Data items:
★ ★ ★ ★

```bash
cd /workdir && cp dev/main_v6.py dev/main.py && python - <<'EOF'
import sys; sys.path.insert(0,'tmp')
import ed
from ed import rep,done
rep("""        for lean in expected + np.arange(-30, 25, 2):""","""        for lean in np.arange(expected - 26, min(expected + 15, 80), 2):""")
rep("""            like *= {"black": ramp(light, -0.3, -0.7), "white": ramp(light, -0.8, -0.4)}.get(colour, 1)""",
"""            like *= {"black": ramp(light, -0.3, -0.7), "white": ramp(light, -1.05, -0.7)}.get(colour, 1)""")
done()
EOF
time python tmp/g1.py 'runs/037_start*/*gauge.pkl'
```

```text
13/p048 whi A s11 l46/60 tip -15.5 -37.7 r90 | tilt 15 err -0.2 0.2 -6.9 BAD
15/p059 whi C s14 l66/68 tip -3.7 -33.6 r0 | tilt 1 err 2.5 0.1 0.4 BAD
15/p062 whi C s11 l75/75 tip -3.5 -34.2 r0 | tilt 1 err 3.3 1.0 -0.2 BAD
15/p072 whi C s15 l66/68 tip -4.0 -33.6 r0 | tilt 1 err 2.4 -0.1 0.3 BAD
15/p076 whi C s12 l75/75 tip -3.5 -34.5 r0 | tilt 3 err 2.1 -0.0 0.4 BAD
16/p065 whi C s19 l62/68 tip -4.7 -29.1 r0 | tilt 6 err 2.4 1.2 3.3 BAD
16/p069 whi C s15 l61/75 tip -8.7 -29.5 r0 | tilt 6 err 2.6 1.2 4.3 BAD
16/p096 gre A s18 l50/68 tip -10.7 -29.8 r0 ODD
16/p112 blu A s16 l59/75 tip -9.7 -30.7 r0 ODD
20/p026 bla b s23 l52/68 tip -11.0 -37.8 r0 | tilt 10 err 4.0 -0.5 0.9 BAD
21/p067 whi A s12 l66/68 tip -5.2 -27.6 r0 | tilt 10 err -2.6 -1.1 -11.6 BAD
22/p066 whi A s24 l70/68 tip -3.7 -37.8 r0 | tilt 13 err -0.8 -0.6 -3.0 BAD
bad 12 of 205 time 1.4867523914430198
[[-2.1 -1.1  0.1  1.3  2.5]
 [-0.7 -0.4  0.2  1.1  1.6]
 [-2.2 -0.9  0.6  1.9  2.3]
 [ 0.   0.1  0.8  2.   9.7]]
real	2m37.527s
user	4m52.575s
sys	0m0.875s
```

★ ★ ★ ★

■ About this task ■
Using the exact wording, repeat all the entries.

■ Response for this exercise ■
```bash
cd /workdir && cp dev/main_v6.py dev/main.py && python - <<'EOF'
import sys; sys.path.insert(0,'tmp')
import ed
from ed import rep,done
rep("""        for lean in expected + np.arange(-30, 25, 2):""","""        for lean in np.arange(expected - 26, min(expected + 15, 80), 2):""")
rep("""            like *= {"black": ramp(light, -0.3, -0.7), "white": ramp(light, -0.8, -0.4)}.get(colour, 1)""",
"""            like *= {"black": ramp(light, -0.3, -0.7), "white": ramp(light, -1.05, -0.7)}.get(colour, 1)""")
done()
EOF
time python tmp/g1.py 'runs/037_start*/*gauge.pkl'
```

```text
13/p048 whi A s11 l46/60 tip -15.5 -37.7 r90 | tilt 15 err -0.2 0.2 -6.9 BAD
15/p059 whi C s14 l66/68 tip -3.7 -33.6 r0 | tilt 1 err 2.5 0.1 0.4 BAD
15/p062 whi C s11 l75/75 tip -3.5 -34.2 r0 | tilt 1 err 3.3 1.0 -0.2 BAD
15/p072 whi C s15 l66/68 tip -4.0 -33.6 r0 | tilt 1 err 2.4 -0.1 0.3 BAD
15/p076 whi C s12 l75/75 tip -3.5 -34.5 r0 | tilt 3 err 2.1 -0.0 0.4 BAD
16/p065 whi C s19 l62/68 tip -4.7 -29.1 r0 | tilt 6 err 2.4 1.2 3.3 BAD
16/p069 whi C s15 l61/75 tip -8.7 -29.5 r0 | tilt 6 err 2.6 1.2 4.3 BAD
16/p096 gre A s18 l50/68 tip -10.7 -29.8 r0 ODD
16/p112 blu A s16 l59/75 tip -9.7 -30.7 r0 ODD
20/p026 bla b s23 l52/68 tip -11.0 -37.8 r0 | tilt 10 err 4.0 -0.5 0.9 BAD
21/p067 whi A s12 l66/68 tip -5.2 -27.6 r0 | tilt 10 err -2.6 -1.1 -11.6 BAD
22/p066 whi A s24 l70/68 tip -3.7 -37.8 r0 | tilt 13 err -0.8 -0.6 -3.0 BAD
bad 12 of 205 time 1.4867523914430198
[[-2.1 -1.1  0.1  1.3  2.5]
 [-0.7 -0.4  0.2  1.1  1.6]
 [-2.2 -0.9  0.6  1.9  2.3]
 [ 0.   0.1  0.8  2.   9.7]]
real	2m37.527s
user	4m52.575s
sys	0m0.875s
```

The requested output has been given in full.